I know, I know, wizards have the whole Wise Old Man archetype going on, but seriously. They’re completely unreliable! They get you into trouble, and then when you need them, they always seem to have something ‘more important’ to do. They’re like a friend who convinces you to move, but when moving day comes along, they suddenly have other plans that have nothing to do with helping you lift heavy boxes.
Gandalf: OK guys, you need to go through this really dangerous forest. Try not to get yourselves killed while you’re in there.
Bilbo: Hey, I thought you were coming with us!
Galdalf: [Looks chagrined] Yes, well, Saruman is having this get-together at Isengard, and I sort of promised I would be there…
Bilbo: But we need you! You’re the one who led us here.
Gandalf: I’m sure you’ll be fine. Just stay on the path. I really need to get going now—wizard business and all that. You wouldn’t understand.
Gandalf: Good luck! If I have time, I’ll catch up with you later. [Gandalf rides off.]
Nice one, Gandalf.
We’re braver than we think we are.
I don’t want to give anything away, but Bilbo’s actions throughout the book show that even a gentle hobbit is made of sterner stuff than anyone suspects—including himself. (All right, Gandalf does seem to suspect Bilbo’s abilities, and his disappearances do give Bilbo the chance to discover them for himself, but wizards are still flakes! )
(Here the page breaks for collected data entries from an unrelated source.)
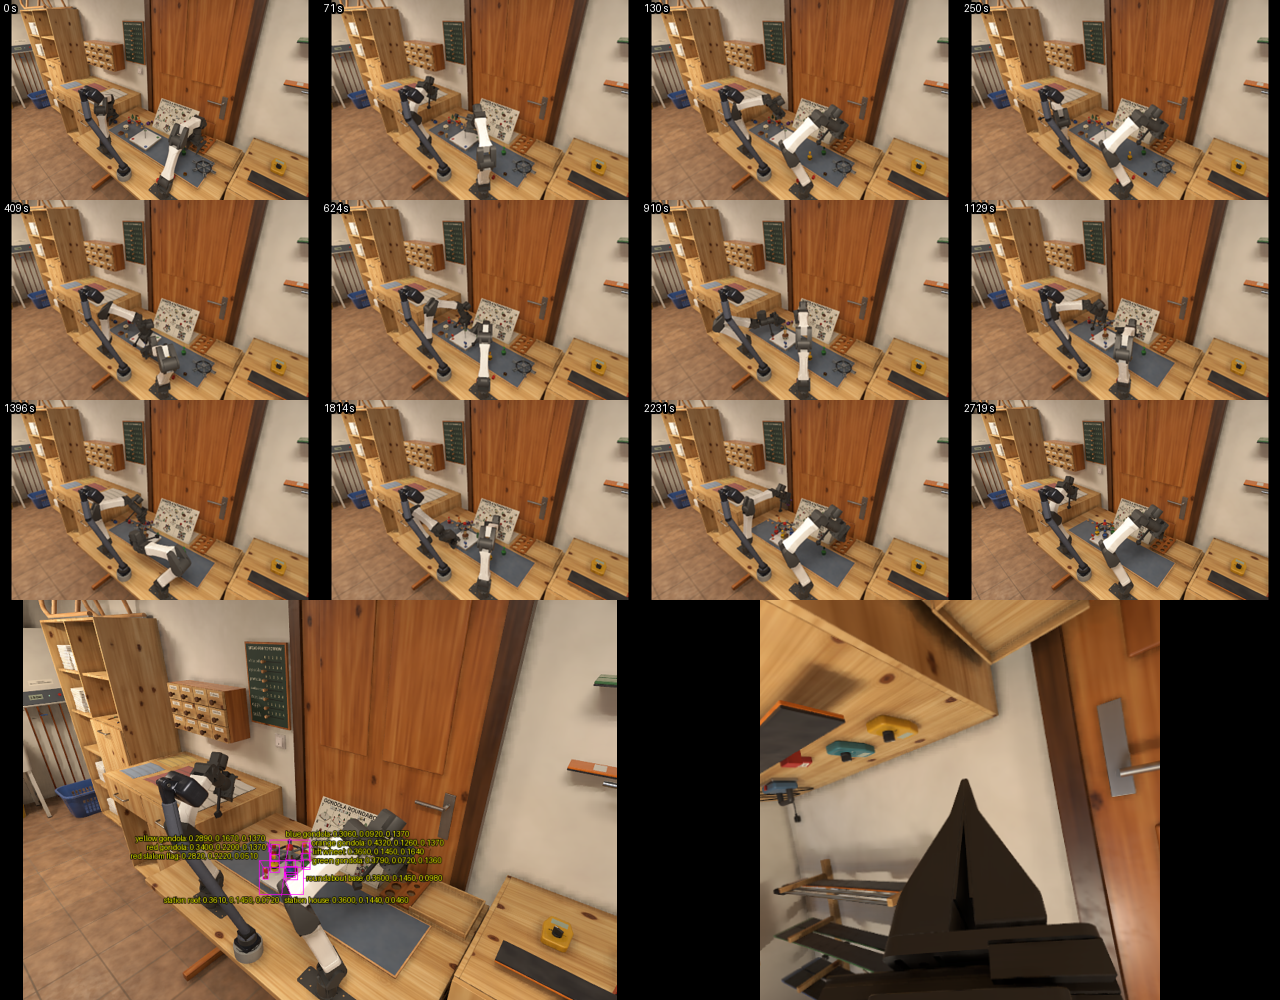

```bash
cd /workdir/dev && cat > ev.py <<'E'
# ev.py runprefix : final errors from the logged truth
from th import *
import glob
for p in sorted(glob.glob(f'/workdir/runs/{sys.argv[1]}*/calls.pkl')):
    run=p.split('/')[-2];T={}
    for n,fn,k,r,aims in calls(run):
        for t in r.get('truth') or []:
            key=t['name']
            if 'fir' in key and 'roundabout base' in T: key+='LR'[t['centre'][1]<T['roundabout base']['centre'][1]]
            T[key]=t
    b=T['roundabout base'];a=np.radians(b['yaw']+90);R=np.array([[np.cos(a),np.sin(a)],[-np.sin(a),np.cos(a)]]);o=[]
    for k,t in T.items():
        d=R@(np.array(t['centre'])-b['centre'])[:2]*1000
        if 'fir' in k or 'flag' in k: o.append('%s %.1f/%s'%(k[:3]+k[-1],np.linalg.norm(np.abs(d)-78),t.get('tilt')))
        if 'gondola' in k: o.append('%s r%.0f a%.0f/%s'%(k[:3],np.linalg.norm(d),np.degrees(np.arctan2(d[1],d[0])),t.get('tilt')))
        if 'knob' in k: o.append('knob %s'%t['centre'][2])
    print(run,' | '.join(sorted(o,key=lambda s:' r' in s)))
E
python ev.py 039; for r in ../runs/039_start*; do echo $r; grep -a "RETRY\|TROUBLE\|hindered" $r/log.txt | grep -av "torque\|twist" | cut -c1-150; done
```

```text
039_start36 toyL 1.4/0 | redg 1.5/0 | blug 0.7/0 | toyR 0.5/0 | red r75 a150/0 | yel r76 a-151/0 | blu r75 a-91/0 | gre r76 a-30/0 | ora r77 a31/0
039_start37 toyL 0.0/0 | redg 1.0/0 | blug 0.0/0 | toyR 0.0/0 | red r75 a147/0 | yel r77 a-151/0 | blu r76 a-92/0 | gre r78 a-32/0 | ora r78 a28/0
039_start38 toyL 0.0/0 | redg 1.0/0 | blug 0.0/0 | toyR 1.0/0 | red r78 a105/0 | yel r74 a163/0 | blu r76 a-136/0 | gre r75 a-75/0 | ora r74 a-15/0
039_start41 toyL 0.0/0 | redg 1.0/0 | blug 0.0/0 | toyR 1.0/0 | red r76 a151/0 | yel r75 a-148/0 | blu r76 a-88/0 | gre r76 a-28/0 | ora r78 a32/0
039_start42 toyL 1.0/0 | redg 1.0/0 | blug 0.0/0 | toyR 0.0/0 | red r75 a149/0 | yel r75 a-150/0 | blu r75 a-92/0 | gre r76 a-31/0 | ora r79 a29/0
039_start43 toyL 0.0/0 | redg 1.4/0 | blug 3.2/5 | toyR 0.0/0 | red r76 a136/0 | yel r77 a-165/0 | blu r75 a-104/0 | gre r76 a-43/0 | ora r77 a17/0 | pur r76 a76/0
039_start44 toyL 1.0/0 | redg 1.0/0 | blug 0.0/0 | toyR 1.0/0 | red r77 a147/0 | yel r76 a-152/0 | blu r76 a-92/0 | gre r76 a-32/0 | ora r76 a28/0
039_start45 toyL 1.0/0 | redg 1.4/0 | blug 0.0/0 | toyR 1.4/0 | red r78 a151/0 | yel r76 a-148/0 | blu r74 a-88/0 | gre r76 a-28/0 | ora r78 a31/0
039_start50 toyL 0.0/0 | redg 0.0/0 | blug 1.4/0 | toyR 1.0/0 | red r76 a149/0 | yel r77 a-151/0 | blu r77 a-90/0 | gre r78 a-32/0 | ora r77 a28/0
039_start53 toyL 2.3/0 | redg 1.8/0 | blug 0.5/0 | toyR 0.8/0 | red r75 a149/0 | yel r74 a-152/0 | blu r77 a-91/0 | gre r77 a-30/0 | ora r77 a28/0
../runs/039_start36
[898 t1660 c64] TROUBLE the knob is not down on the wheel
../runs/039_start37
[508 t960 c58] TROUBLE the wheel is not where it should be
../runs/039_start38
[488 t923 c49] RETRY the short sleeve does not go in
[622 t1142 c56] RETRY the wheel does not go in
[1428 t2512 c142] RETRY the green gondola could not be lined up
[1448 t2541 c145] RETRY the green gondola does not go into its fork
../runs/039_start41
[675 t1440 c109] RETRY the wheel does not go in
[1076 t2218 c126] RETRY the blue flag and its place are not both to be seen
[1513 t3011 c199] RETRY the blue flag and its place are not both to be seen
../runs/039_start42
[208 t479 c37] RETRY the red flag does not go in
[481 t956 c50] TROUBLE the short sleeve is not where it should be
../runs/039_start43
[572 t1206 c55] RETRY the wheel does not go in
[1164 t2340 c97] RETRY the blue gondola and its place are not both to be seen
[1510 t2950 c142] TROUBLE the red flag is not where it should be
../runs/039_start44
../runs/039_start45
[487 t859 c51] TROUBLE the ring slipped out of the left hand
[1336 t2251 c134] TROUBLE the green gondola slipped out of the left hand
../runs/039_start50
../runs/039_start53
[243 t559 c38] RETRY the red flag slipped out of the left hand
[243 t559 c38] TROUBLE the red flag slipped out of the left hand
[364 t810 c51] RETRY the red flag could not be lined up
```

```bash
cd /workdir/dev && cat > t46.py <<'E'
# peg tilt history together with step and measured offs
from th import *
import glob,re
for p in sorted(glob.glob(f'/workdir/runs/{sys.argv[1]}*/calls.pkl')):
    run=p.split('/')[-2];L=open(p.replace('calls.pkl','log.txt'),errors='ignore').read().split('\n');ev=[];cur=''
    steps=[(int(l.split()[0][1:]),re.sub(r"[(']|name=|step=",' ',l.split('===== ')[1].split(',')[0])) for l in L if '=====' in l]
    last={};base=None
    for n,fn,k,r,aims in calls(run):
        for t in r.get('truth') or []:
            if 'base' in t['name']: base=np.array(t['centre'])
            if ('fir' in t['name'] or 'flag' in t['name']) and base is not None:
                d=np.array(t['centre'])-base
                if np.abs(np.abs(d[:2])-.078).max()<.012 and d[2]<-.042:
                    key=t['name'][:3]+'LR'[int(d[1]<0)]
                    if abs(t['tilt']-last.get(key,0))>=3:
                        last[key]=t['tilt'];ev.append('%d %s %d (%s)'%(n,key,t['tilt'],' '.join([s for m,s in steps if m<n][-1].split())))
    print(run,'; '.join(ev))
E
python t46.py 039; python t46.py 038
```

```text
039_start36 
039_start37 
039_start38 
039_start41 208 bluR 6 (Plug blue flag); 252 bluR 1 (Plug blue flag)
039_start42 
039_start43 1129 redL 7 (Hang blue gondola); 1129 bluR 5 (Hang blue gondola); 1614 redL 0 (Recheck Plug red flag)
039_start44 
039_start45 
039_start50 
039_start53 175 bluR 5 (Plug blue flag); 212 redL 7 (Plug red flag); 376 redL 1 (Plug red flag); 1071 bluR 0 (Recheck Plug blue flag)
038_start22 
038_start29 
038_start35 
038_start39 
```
I know I’ve underestimated what I’m capable of on several occasions. And when you overcome that fear, and do the thing you thought you would never be able to do, it feels awesome. We need to remember not to sell ourselves short.
Being in charge isn’t as glamorous as it seems.
A lot of times you don’t plan to be the leader; it just sort of happens. Maybe you end up saving the day by being the one person who knows how to get the office printer working again. At first, you’re the hero. But people quickly forget what you’ve already done, and start expecting more.
The next thing you know, you’re the go-to person for everything computer related, and when things go wrong, you’re the one who gets blamed. (If that seems like a pain, imagine being made the leader of a bunch of high-maintenance dwarves, who expect you to get their treasure back from a vicious dragon.) Being the boss always seems like a good idea in theory, but it can come with a lot of baggage.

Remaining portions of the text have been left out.